World Bank warns higher interest rates could trigger global recession | World Bank

The world may be edging toward a global recession as central banks simultaneously raise interest rates to combat persistent inflation, the World Bank has warned.

The three largest economies, – the US, China and the eurozone – have been slowing sharply, and even a “moderate hit to the global economy over the next year could tip it into recession”, the bank said in a study.

It said the global economy was now in its steepest slowdown after a post-recession recovery since 1970, and consumer confidence had already dropped more sharply than in the run-up to previous global recessions.
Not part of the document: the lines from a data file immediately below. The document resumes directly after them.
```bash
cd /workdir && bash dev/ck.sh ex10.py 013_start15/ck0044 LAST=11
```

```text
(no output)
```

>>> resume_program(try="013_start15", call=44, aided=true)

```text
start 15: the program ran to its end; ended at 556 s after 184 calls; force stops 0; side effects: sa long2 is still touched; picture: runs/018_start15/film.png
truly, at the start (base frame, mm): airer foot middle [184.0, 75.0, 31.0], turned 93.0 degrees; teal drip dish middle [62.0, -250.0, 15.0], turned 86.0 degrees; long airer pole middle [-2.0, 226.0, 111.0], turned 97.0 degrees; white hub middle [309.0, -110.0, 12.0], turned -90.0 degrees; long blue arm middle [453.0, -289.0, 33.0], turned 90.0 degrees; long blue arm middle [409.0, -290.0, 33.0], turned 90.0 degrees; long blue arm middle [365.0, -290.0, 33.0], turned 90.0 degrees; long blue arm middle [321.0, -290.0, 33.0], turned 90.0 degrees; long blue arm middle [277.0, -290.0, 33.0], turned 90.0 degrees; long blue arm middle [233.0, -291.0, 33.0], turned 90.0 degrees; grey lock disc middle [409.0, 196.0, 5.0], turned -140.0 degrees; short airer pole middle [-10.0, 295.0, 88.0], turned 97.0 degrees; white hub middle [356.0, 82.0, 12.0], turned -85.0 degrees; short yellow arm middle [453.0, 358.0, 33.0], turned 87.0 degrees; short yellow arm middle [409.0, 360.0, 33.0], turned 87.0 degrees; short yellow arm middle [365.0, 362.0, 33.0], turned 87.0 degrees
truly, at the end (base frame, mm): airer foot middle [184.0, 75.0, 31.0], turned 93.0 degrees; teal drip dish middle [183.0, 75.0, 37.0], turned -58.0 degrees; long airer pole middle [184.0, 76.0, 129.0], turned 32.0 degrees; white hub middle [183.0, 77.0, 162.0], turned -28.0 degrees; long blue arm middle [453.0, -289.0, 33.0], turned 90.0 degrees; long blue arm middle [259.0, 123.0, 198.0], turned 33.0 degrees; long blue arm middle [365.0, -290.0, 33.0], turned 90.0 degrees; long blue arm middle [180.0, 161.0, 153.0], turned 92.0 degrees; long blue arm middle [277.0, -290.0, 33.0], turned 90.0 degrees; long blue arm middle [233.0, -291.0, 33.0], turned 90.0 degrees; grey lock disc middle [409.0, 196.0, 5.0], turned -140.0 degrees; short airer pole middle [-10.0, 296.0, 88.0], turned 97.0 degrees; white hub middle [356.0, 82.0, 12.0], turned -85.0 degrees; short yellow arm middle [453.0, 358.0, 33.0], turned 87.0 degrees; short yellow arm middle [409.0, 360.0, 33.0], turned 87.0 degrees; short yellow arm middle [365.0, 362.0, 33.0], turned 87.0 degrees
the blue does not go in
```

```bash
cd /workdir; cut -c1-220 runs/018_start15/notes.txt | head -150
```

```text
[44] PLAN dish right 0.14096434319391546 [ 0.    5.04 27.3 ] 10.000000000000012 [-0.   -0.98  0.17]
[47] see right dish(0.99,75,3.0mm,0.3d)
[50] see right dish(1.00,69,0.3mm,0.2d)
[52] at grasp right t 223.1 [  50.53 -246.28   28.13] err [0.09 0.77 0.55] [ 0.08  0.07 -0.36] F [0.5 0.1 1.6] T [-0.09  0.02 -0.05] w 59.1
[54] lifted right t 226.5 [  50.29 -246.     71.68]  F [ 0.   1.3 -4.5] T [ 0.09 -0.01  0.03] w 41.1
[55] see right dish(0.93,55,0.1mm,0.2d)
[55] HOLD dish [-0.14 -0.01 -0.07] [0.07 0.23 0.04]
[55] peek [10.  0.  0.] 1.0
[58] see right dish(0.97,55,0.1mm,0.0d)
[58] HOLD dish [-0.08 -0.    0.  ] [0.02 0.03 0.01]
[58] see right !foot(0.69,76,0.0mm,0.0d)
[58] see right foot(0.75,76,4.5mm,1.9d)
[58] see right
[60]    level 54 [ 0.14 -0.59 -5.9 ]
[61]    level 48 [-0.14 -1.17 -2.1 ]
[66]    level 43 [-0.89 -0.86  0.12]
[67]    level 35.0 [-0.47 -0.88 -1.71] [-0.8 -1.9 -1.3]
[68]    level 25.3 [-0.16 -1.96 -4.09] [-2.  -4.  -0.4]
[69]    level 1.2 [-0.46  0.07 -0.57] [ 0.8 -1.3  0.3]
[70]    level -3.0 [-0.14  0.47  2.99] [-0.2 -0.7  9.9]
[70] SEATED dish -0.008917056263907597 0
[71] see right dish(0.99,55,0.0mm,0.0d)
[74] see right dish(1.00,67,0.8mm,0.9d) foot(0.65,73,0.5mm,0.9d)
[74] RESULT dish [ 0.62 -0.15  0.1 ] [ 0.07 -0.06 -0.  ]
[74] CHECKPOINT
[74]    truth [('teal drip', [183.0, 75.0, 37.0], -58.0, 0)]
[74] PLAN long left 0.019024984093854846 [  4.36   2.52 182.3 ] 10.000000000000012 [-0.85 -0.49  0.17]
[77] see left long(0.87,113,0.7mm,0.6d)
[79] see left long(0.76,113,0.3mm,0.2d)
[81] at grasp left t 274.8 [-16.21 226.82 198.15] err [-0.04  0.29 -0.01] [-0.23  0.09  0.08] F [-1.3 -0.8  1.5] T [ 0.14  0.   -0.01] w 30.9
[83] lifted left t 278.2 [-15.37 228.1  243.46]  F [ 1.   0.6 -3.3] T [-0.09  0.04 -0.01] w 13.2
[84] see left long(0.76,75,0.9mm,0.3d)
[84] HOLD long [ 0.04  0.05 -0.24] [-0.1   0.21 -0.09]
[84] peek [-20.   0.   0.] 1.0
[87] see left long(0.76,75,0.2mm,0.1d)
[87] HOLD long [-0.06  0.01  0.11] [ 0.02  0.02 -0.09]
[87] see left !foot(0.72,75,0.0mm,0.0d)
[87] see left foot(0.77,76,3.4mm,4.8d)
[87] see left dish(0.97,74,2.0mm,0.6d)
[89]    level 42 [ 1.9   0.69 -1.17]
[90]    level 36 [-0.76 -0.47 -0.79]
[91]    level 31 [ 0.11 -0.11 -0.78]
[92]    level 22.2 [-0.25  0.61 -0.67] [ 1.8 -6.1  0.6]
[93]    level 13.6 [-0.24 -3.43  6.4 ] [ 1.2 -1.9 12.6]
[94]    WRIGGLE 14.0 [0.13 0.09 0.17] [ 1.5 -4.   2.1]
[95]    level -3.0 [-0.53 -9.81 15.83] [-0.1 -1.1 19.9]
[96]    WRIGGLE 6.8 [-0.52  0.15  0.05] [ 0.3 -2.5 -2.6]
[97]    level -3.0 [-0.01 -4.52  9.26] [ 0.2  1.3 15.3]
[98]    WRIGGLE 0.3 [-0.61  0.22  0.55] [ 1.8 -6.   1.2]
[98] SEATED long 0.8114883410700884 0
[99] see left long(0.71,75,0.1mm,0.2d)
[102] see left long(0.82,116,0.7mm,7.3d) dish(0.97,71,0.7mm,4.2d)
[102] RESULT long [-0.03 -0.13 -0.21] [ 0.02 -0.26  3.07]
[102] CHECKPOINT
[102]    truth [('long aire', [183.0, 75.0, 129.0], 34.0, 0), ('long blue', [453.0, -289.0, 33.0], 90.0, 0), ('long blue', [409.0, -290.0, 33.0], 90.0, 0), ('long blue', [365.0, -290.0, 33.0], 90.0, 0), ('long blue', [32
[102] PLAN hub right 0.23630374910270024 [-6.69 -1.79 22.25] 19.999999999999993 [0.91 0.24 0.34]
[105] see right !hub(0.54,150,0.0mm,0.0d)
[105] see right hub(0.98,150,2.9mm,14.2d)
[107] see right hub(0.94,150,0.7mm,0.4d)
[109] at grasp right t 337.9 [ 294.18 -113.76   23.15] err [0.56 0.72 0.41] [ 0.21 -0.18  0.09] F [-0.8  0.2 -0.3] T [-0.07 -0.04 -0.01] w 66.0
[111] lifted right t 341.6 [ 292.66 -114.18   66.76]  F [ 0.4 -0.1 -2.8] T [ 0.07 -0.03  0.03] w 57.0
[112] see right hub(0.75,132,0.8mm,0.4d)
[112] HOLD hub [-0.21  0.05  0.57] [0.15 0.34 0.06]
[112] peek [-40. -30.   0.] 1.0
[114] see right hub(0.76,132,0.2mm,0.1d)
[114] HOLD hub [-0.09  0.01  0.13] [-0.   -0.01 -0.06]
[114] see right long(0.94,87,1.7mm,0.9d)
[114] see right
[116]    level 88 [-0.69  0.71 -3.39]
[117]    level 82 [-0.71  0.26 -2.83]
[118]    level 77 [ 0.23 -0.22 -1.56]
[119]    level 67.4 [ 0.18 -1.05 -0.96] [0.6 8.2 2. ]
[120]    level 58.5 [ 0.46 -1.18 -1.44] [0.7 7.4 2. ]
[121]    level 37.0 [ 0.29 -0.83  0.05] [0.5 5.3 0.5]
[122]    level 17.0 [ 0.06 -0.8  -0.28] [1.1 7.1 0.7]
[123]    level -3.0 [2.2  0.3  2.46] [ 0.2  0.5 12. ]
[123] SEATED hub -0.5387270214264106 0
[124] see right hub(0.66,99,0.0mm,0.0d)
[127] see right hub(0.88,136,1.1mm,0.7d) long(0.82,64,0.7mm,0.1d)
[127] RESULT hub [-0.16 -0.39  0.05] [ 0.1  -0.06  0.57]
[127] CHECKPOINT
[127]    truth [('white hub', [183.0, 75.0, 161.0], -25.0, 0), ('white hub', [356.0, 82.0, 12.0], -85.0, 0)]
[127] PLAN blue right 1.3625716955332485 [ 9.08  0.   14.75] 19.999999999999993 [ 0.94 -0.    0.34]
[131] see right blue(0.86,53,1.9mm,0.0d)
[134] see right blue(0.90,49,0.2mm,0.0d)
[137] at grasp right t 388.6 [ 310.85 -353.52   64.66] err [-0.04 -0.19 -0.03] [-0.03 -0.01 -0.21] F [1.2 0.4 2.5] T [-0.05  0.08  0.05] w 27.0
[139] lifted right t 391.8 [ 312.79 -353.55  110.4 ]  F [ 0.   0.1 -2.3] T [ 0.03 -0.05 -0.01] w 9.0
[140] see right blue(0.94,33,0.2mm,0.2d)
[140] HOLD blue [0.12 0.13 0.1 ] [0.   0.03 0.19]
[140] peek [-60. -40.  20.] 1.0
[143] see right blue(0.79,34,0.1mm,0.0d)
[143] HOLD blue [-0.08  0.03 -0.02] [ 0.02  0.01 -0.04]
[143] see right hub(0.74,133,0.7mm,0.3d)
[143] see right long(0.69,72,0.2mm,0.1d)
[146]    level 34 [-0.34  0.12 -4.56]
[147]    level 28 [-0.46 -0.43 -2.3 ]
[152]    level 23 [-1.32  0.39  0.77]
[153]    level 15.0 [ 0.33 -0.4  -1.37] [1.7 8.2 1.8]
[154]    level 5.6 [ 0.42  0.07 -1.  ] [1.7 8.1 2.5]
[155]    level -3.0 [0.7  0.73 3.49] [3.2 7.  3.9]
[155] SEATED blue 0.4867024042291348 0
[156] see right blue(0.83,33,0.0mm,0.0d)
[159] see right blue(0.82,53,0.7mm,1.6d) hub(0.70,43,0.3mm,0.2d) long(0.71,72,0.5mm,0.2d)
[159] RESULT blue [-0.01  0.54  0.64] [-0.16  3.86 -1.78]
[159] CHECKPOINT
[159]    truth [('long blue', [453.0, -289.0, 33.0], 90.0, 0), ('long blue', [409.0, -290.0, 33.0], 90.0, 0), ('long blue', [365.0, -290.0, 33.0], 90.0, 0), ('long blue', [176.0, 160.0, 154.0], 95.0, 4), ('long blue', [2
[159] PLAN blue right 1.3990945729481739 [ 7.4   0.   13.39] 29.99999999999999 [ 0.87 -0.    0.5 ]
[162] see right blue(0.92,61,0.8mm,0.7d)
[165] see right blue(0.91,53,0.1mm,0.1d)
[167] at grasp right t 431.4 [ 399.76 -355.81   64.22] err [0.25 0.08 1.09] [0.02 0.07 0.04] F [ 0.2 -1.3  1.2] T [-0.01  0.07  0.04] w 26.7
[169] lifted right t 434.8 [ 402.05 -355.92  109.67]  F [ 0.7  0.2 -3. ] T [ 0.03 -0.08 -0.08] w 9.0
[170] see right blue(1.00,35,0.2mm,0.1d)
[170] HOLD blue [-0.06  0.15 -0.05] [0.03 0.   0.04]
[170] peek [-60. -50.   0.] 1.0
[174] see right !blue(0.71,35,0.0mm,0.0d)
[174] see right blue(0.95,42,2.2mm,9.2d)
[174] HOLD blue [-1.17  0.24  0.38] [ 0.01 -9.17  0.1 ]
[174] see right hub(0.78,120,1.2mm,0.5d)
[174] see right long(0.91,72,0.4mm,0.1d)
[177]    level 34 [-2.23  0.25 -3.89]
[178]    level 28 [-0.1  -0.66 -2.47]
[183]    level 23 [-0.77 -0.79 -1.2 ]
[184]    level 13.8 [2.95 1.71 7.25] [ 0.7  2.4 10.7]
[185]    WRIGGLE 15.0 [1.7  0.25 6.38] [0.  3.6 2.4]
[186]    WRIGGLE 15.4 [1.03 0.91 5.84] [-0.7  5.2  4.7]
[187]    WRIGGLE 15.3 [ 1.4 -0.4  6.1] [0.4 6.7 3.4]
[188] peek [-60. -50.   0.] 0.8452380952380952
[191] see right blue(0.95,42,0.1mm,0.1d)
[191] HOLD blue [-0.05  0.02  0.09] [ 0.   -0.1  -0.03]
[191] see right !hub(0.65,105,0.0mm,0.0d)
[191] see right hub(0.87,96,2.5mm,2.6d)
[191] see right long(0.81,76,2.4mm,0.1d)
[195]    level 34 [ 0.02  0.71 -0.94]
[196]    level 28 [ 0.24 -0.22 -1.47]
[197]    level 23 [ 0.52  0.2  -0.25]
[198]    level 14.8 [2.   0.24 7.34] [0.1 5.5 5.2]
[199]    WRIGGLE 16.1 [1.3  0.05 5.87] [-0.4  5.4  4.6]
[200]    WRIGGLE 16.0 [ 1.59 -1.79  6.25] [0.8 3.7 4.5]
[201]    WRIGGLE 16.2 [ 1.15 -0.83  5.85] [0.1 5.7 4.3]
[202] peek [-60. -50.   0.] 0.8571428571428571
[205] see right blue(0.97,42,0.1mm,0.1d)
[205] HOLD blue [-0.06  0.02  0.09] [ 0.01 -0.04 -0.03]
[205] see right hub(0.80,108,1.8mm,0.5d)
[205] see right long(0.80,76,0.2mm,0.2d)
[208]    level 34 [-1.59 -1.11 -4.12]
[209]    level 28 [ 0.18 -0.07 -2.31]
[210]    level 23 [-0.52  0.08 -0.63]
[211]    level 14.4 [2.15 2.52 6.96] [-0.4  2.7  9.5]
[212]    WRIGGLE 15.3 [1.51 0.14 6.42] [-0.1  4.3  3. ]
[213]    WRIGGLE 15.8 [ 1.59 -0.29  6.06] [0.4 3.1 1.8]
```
“Global growth is slowing sharply, with further slowing likely as more countries fall into recession,” the World Bank president, David Malpass, said, adding his worry that these trends would persist, with devastating consequences for emerging market and developing economies.

Synchronised interest rate increases under way globally and related policy actions were likely to continue well into next year but may not be sufficient to bring inflation back down to levels seen before the Covid-19 pandemic, the bank said.

Unless supply disruptions and labour-market pressures subsided, the global core inflation rate, excluding energy, could stay at about 5% in 2023, almost double the five-year average before the pandemic.

To drive inflation lower, central banks may need to raise interest rates by an additional two percentage points, on top of the two-percentage point increase already seen over the 2021 average, it said.

However, an increase of that size, along with financial market stress, would slow global gross domestic product growth to 0.5% in 2023, or a 0.4% contraction in per capita terms, which would meet the technical definition of a global recession, it added.

Malpass said policymakers should shift their focus from reducing consumption to boosting production, including efforts to generate additional investment and productivity gains.

Previous recessions showed the risk of allowing inflation to stay elevated for long while growth is weak, the bank said, noting that the 1982 recession triggered more than 40 debt crises and ushered in a decade of lost growth in many developing economies.

Ayhan Kose, a World Bank vice-president, said a recent tightening of monetary and fiscal policies would help cut inflation, but the highly synchronous nature of the measures could compound the situation and steepen the global growth slowdown.

The study suggested that central banks could combat inflation without triggering a global recession by communicating their policy decisions clearly, while policymakers should put in place credible medium-term fiscal plans and continue to provide targeted relief to vulnerable households.